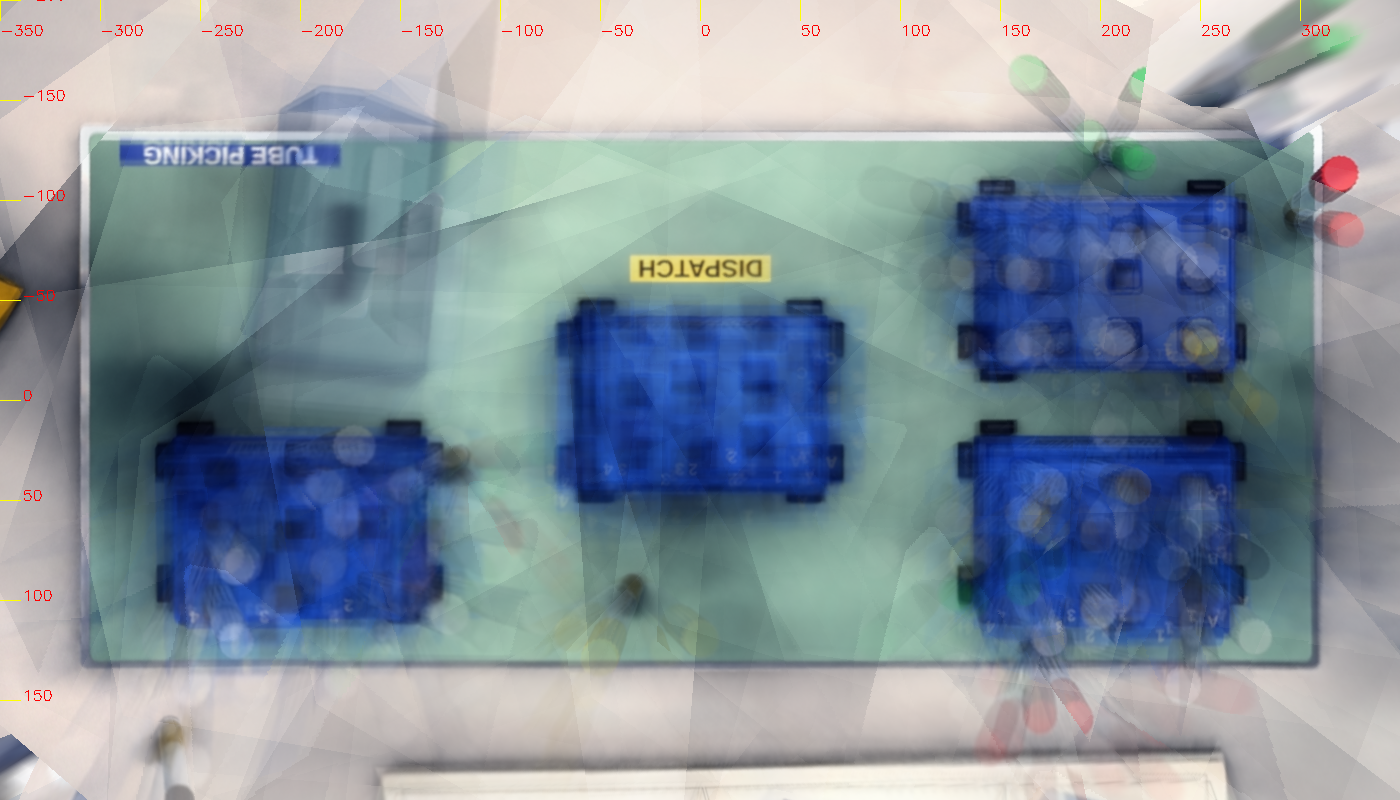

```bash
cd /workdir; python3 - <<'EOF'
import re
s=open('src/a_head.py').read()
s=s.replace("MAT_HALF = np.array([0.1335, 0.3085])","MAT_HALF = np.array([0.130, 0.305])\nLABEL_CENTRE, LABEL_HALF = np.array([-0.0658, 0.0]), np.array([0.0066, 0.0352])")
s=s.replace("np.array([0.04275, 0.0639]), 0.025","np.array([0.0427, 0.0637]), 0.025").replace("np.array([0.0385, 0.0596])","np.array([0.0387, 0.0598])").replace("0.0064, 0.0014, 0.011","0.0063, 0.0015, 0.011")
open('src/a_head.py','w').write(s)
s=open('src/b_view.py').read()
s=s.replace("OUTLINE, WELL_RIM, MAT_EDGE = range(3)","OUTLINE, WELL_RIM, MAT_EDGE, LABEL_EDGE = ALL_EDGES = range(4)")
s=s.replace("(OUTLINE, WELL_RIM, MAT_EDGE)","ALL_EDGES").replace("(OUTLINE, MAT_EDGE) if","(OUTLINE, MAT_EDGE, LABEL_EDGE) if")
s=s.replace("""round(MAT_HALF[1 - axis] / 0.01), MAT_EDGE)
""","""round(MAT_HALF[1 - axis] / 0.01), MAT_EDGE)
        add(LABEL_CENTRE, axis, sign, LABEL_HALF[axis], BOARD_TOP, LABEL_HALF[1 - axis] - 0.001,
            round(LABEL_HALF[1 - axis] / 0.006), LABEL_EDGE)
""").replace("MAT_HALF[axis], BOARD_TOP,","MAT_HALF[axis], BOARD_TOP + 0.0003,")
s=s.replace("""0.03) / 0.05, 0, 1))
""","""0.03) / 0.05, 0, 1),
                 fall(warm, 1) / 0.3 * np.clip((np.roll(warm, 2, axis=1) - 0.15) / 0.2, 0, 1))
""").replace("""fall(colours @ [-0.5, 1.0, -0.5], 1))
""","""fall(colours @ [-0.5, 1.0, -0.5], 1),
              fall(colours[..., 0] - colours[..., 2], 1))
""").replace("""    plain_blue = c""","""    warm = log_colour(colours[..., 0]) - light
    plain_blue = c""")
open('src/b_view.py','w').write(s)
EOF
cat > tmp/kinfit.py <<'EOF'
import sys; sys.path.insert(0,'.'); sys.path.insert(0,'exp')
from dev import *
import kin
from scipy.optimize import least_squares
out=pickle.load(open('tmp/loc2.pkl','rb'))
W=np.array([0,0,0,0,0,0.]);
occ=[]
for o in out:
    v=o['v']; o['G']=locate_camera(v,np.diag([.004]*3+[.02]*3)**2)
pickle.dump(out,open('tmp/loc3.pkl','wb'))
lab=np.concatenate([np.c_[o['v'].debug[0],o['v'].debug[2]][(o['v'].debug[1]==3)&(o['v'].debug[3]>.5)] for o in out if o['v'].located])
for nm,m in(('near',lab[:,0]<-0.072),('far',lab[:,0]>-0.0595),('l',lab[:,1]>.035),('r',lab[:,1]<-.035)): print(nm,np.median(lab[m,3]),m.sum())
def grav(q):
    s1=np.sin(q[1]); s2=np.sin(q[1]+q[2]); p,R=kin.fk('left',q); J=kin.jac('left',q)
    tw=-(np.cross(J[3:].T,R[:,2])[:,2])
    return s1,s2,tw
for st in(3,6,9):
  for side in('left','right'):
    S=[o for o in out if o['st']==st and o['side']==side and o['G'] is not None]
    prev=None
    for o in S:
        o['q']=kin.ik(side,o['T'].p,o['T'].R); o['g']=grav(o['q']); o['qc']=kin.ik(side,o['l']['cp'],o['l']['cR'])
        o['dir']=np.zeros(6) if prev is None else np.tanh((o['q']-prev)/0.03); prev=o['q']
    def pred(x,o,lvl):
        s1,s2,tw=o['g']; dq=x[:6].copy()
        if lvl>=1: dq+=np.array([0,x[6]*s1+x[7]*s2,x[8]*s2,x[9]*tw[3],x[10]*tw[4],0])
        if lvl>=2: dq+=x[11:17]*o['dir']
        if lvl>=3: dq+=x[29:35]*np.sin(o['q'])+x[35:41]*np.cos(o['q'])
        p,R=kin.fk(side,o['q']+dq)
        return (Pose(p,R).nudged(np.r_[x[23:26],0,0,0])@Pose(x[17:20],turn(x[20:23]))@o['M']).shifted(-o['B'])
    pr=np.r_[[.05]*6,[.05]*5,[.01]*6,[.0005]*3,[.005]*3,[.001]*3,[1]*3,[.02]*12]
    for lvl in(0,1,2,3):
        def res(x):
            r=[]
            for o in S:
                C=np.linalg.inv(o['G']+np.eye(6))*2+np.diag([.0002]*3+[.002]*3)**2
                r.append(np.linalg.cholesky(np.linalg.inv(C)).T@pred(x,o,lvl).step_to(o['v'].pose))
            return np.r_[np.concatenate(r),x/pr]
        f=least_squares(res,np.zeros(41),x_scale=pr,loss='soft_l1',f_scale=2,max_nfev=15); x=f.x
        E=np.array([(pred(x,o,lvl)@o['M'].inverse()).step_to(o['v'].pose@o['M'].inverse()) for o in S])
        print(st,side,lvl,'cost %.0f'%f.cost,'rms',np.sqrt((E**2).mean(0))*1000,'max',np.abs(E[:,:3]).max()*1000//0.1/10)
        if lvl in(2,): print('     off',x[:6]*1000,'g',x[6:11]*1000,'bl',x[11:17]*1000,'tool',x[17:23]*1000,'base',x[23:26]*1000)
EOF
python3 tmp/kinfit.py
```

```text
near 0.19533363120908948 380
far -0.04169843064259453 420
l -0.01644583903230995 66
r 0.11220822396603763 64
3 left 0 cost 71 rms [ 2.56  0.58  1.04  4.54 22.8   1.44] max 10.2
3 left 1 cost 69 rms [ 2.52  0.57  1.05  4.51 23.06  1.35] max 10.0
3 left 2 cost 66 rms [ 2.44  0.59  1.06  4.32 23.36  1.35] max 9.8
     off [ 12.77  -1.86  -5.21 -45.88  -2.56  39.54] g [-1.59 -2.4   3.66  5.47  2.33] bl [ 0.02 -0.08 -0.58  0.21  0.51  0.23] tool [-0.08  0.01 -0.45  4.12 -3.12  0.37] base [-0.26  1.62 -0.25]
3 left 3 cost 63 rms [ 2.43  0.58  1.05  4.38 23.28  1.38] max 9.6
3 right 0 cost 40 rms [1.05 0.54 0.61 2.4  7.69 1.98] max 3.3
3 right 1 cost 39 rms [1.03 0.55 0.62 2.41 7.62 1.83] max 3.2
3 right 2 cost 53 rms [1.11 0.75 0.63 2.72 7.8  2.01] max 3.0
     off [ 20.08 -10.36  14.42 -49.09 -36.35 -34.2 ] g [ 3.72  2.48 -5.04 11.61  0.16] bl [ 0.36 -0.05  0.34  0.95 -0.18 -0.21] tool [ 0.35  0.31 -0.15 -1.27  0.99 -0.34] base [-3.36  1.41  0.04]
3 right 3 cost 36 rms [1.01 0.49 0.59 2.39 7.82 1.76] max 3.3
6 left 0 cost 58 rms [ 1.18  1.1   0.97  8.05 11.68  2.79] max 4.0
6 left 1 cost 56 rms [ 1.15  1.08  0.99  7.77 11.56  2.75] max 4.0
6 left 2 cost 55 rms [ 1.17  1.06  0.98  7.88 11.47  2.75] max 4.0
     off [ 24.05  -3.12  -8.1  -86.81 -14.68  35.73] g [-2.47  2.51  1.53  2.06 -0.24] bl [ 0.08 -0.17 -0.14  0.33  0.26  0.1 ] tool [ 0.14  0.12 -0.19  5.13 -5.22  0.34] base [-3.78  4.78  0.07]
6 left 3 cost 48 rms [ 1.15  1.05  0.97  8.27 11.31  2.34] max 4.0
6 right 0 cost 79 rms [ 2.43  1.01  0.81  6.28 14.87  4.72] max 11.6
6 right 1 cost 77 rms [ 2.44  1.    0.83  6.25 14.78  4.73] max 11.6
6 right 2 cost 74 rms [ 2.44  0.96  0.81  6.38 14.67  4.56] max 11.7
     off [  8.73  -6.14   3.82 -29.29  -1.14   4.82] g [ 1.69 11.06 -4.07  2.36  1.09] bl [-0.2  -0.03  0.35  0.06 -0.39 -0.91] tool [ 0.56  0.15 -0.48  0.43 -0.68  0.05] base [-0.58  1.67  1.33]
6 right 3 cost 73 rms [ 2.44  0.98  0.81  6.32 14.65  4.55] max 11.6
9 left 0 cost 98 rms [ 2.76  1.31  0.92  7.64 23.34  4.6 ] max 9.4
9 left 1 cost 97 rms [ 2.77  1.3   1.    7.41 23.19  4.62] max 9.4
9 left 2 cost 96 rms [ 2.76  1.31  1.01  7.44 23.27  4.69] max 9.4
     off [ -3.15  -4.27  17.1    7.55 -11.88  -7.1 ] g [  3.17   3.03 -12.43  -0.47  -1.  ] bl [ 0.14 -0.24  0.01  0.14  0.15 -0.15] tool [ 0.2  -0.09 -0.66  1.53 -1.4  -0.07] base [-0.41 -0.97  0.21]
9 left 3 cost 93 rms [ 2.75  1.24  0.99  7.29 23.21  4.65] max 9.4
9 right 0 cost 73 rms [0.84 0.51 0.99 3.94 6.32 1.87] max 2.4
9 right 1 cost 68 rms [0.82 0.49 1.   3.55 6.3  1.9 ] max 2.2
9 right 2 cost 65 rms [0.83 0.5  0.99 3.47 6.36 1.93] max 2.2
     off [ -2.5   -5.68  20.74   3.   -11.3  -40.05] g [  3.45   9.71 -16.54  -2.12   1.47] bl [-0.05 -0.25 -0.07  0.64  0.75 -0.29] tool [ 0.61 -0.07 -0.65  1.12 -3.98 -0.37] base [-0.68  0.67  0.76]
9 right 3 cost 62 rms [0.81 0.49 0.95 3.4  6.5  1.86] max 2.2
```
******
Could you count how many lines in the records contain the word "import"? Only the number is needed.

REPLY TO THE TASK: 5